Estuve una vez en un reino en donde un religioso, al ir a ver al rey, preguntó algunas noticias sobre la corte, y la persona a la que se dirigió le dijo: «Pero, padre, ¿para qué tienen los religiosos que mezclarse en los asuntos de los reyes?». Es que en ese reino no se habla nunca del rey. Y como es una persona sagrada, le tienen tanto respeto a todo lo que se refiere a él, que nunca hablan de ello. De ahí viene que en ese reino todos estén unidos al rey y no está permitido pronunciar una sola palabra contra sus órdenes.
Cuando veis que surge algún desorden en las comunidades en las que no hay unión ni con la superiora ni entre las inferiores, ¿de dónde creéis que proviene esto? De que algún espíritu herido se ha quejado a otro, una religiosa a otra, ésta a otra, y así todo esto se ha ido fomentando en los espíritus. ¿Qué pasa entonces? Es como una convulsión. Todo se revuelve; la toman con los superiores, se critica todo lo que hacen, de forma que el diablo se sirve muchas veces de esos espíritu mal hechos para perder todo el orden que había en una Compañía. Por eso hermanas mías, acordaos de lo que hoy os digo, que éste es el mal mayor que hay en las comunidades y que es preciso que la Compañía de la Caridad ponga mucho cuidado en no caer en este defecto; por eso os ha dado Dios esta regla.

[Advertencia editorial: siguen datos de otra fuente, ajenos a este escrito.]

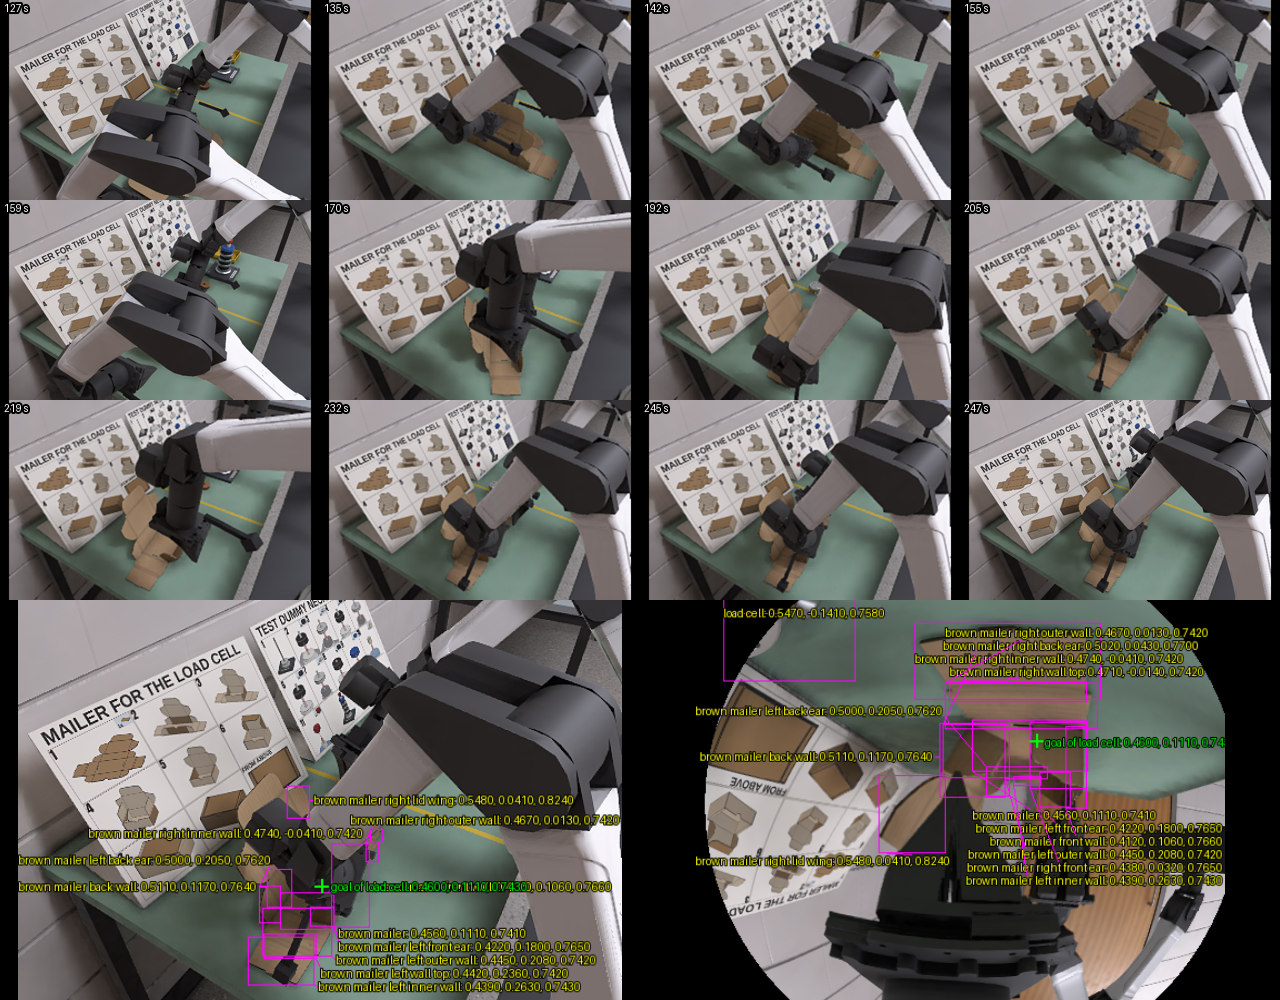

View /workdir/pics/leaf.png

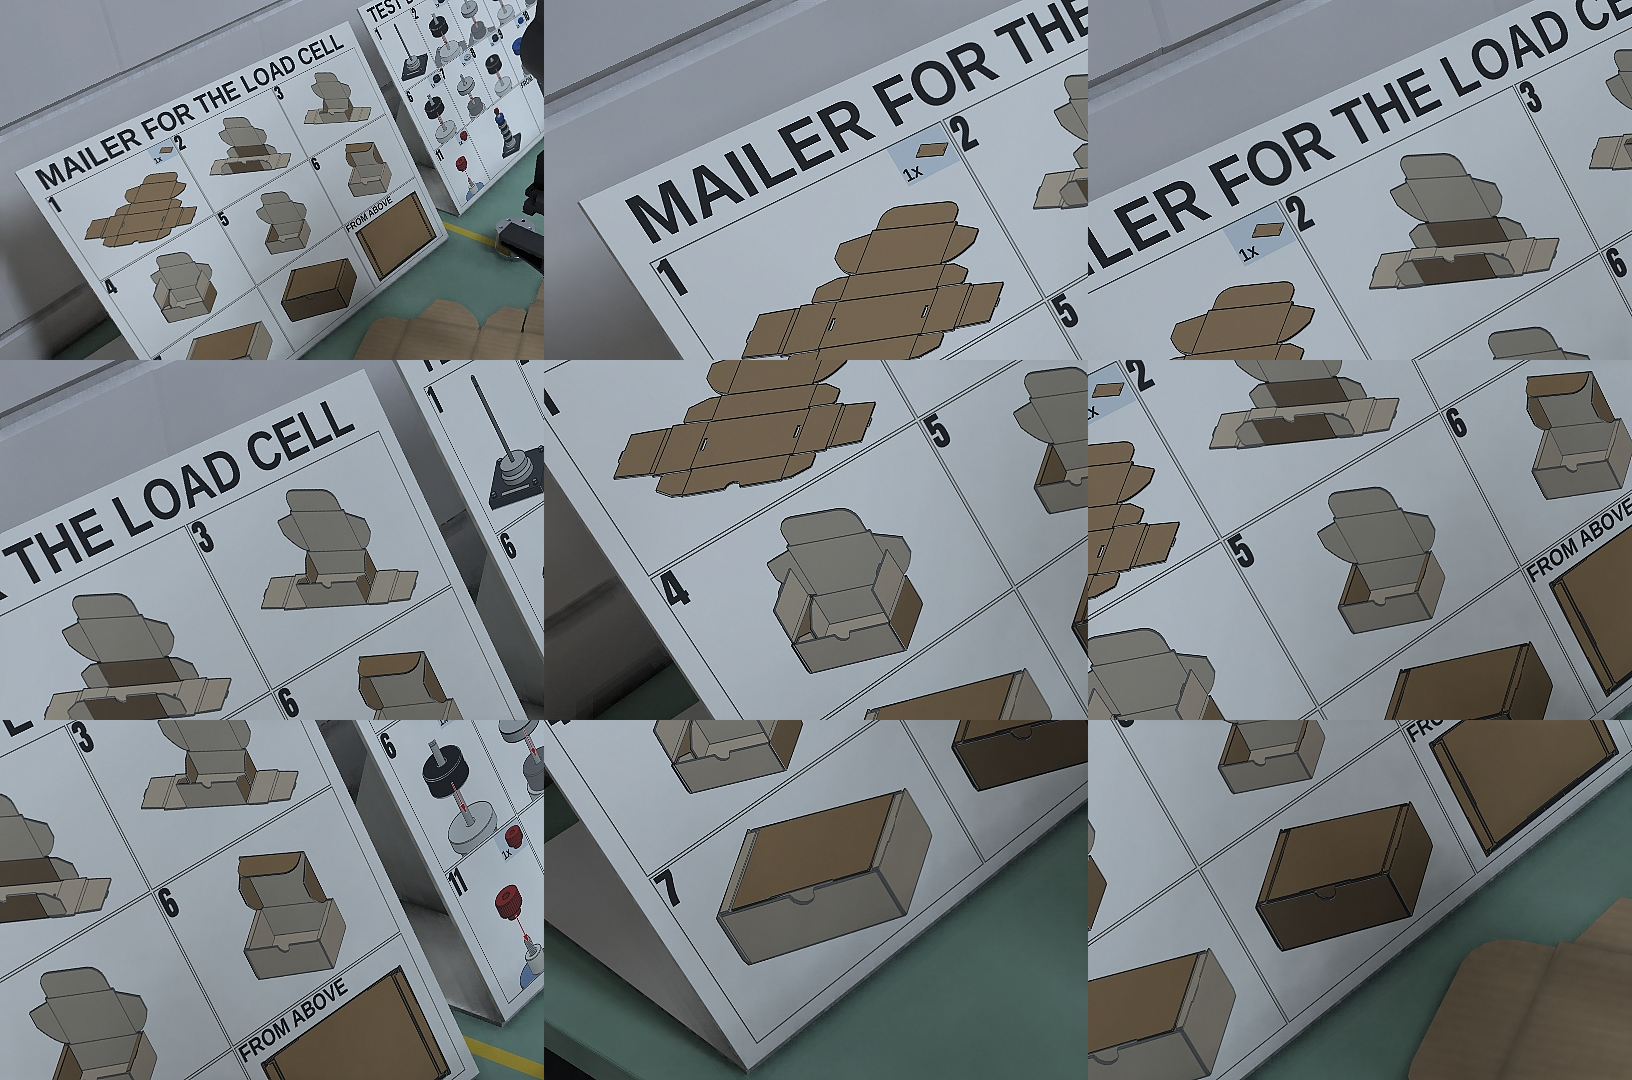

Pero una de las prácticas más hermosas que puede haber en una compañía, cuando Dios permite que una persona se sienta afligida por esta tentación, es recurrir a la oración; y si esto continúa, declararse al superior. Porque con las tentaciones pasa muchas veces como con los tumores: si no se les hace salir fuera, pueden matar al enfermo extendiéndose por alguna parte que no pueda defenderse de ellos. Del mismo modo una persona que se siente agitada por algún mal pensamiento, tiene que decir: «Llevo un tumor en el corazón; tengo mucho miedo de que reviente y me mate. Dios mío, recurro a ti; no permitas que sucumba a esta tentación. Dios mío, concédeme la gracia de no ofenderte jamás». Eso es lo que hay que hacer. Y puesto que Dios quiere que nos sirvamos de los medios que nos ha dejado para ello, que consisten en recurrir a los buenos servidores suyos, que son sus lugartenientes en esta tierra, conviene ir a buscar a la superiora y decirle: «Señorita, no se imagina usted la tentación que estoy sufriendo; ruegue a Dios por mí, se lo suplico». Si lo hacéis así, mis queridas hijas, ¿qué ocurrirá? Que os veréis libres de la tentación o al menos recibiréis fuerzas para resistirla. Si el mal se aparta inmediatamente de vosotras, tenéis motivos para alabar a Dios; si no os abandona y permite Dios que continúe por algún motivo secreto, él os dará fuerzas para no sucumbir. Pero, de ordinario, las tentaciones cesan apenas se las decimos a los superiores, e incluso algunas veces cuando nos decidimos a hacerlo.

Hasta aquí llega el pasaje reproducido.